Между тем «Ермак» буквально «задыхался» в тесной для такого большого полотна квартирке художника. Осенью 1894 года ему было предоставлено просторное помещение – зал Исторического музея, но даже здесь Сурикову удавалось сохранять таинство работы над картиной. Вход в зал-мастерскую охранял большой висячий дверной замок.
Одним из первых, кто увидел оконченную картину, стал Михаил Нестеров. Мнение этого умного человека и тонкого художника имело значение для Василия Ивановича, и Суриков удовлетворённо наблюдал, с какой неподдельной заинтересованностью блуждал взор Нестерова по холсту с ещё не просохшими красками.
На 23-ю Передвижную выставку 1895 года «Покорение Сибири Ермаком» явилось торжественно. На обеде передвижников, традиционно устраиваемом после открытия выставок, Василия Ивановича чествовали как победителя, аплодируя его успеху. Некоторым критикам не понравился, правда, мрачноватый колор картины, хотя сюжету он вполне соответствовал. И всё же нужно отметить, что Суриков не слишком учитывал химическую совместимость красок, как это делал, скажем, Василий Поленов, поэтому изначально выбранный цвет на его полотнах не всегда сохранялся. К тому же критики и братья по цеху не раз отмечали неряшливость живописи Сурикова, его широкий грубый мазок, не всегда строгое следование законам перспективы и были склонны объяснять эти вольности профессиональными промахами, что, конечно, не соответствовало реальному положению дел. Прекрасно подготовленный академической школой художник, страстно выплёскивая на огромные холсты мощь своих исторических фантазий, смело приносил художественные каноны в жертву общей выразительности, виртуозно связывая фигуры в сложные, драматически напряжённые композиции.
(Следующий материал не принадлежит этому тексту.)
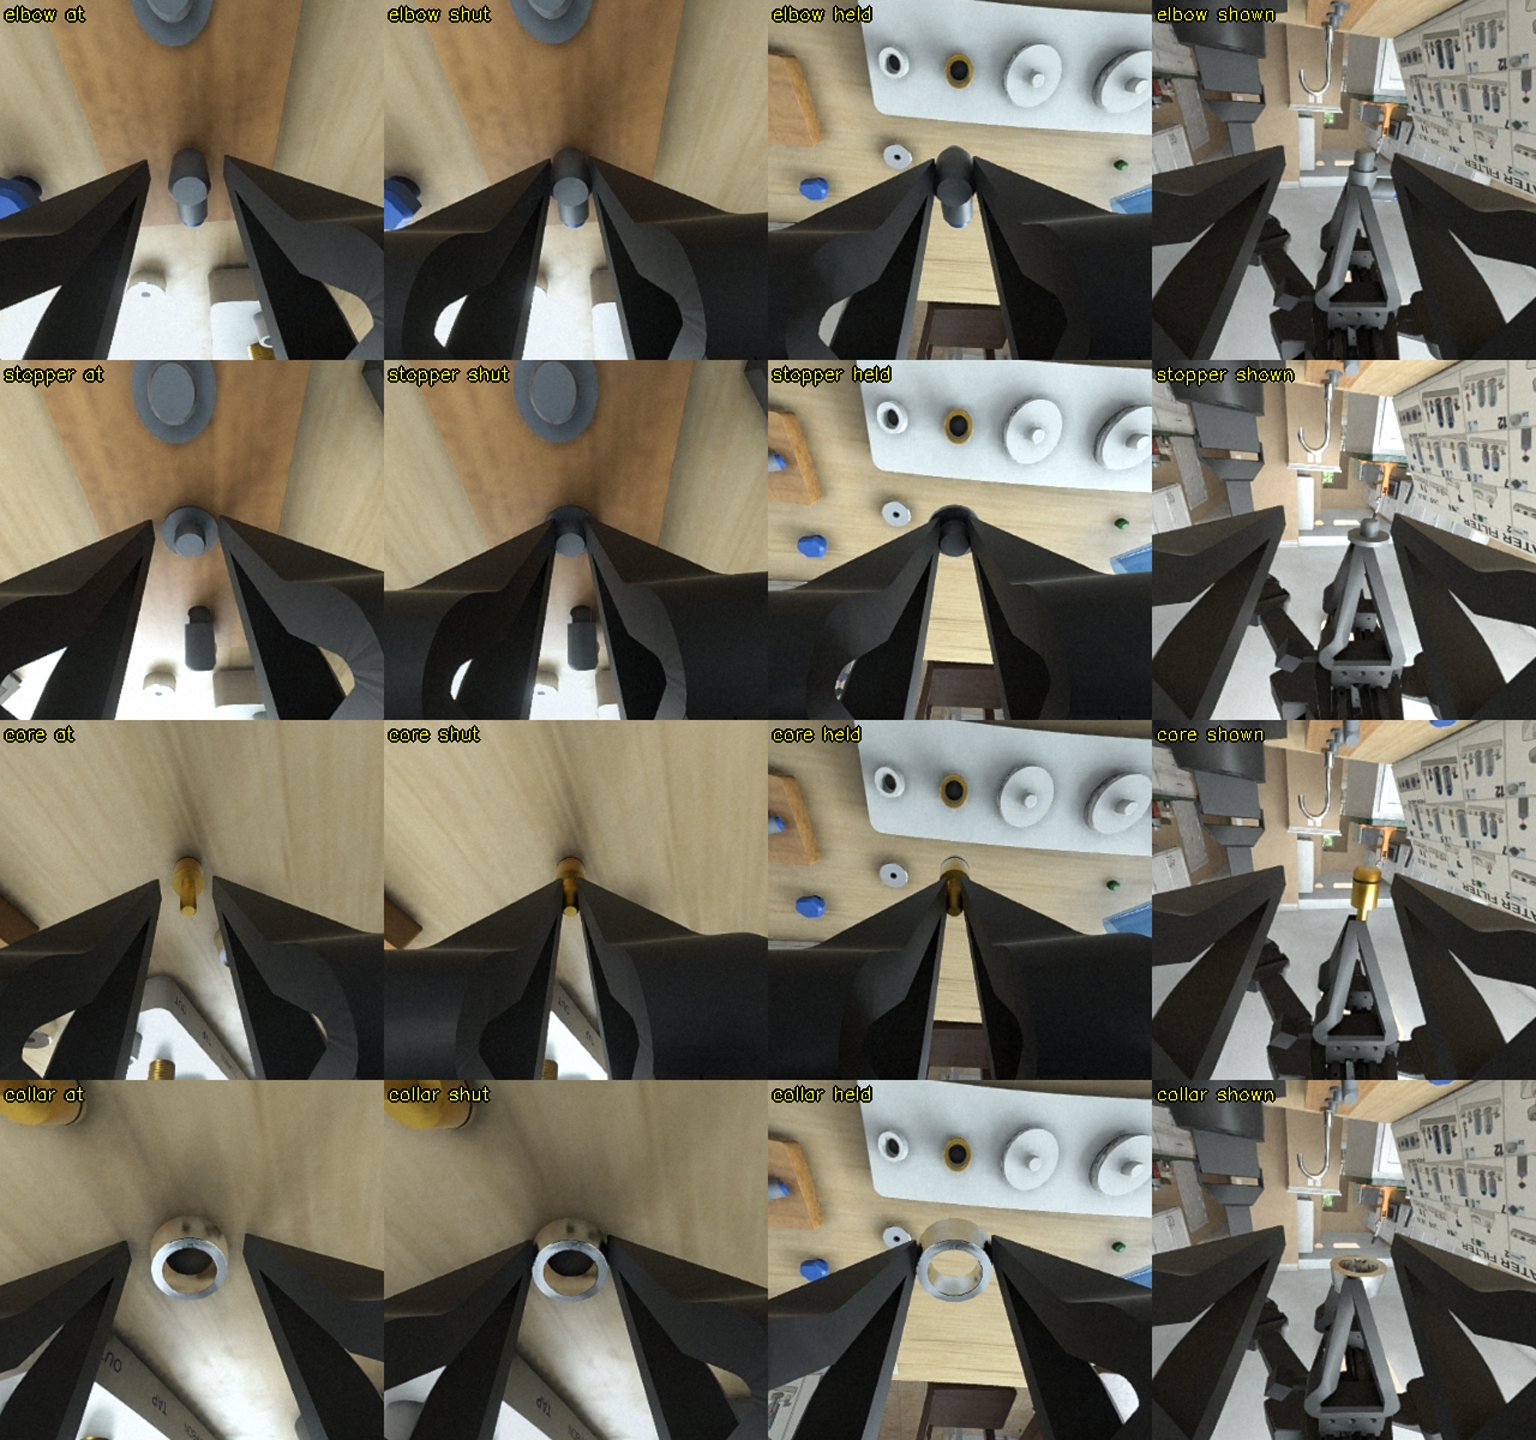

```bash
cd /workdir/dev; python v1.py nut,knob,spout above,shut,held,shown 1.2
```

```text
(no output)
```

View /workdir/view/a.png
Как говорил Михаил Нестеров, «Суриков в хорошем и великом, равно как и в несуразном, был самим собой. Был свободен». Ему вторил Александр Бенуа, утверждая, что Василий Иванович творил «единственно охваченный вдохновением, выражая лишь самого себя, не глядя ни на какие теории и принципы». Доводы брюзжащих критиков Василий Иванович отметал столь же непоколебимо, как творил и жил: «Они вот всё пишут, теорию выставляют: делай так-то и так, а теория их вся задним числом пишется. Каждый художник по-своему творит, а они уже из готового выводы делают и теорию сочиняют. Новая сила народится, перевернёт всю их теорию, и критикам опять приходится приспособляться, новую теорию писать. И так без конца».
Время демонстрации «Покорения Сибири Ермаком» совпало с трёхсотлетием изображённого на картине события. В силу этого или отвлечённого от юбилейной даты обстоятельства, но масштабную работу Сурикова приобрела императорская чета. Звание академика, полученное художником в том же, 1895 году открывало ему широкие возможности для педагогической деятельности, и действительно, профессорство ему предлагали неоднократно. Только вот Василий Иванович с тем же упорством отказывался, считая для себя «свободу выше всего». К тому же метод художника не укладывался ни в какие преподавательские теории, приспособленные для передачи опыта ученикам и последователям.
Когда казалось, что черёд «Степана Разина» наконец-то пробил на творческих часах Сурикова, белая полоса признания и успеха сменилась в жизни художника чёрной полосой потери близкого человека. Василий Иванович получил известие о кончине любимой матушки, и глубокая скорбь снова сдавила его сердце железными тисками, вывела из состояния эмоционального равновесия, на время парализовала беспредельное трудолюбие. «Слёзы глаза застилают, – пишет горюющий художник брату. – <…> Я заберусь в угол, да и вою. Ничего, брат, мне не нужно теперь. Ко всему как-то равнодушен стал». И тут же признаётся Александру: «Ты ведь у меня один, кроме детей, на котором мои привязанности».
Вместе с дочками – с ними он почти никогда не расставался – Василий Иванович едет в Красноярск, чтобы поклониться могиле матери. В осиротевшем отчем доме он перебирает в горестной задумчивости гитарные струны и увлекается найденным в домашней библиотеке жизнеописанием генералиссимуса князя Суворова. Уже на обратном пути в Москву художник обдумывает композицию нового полотна, и «Степану Разину» ничего не остаётся, как снова набраться терпения.
Итак, неукротимые творческие побуждения повелели художнику написать исторический переход русской армии через Швейцарские Альпы под предводительством Александра Васильевича Суворова, состоявшийся во время Русско-французской войны 1799 года. Суриков взялся исследовать совсем новую для него историческую реальность. Художник изучает биографию полководца, всматривается во внешний облик генералиссимуса, запечатлённый его современниками, и конечно, предельно внимательно знакомится с военной экипировкой тех лет. Неутомимому живописцу удалось раздобыть образцы подлинного обмундирования суворовской армии, штурмовавшей непреступные Альпы.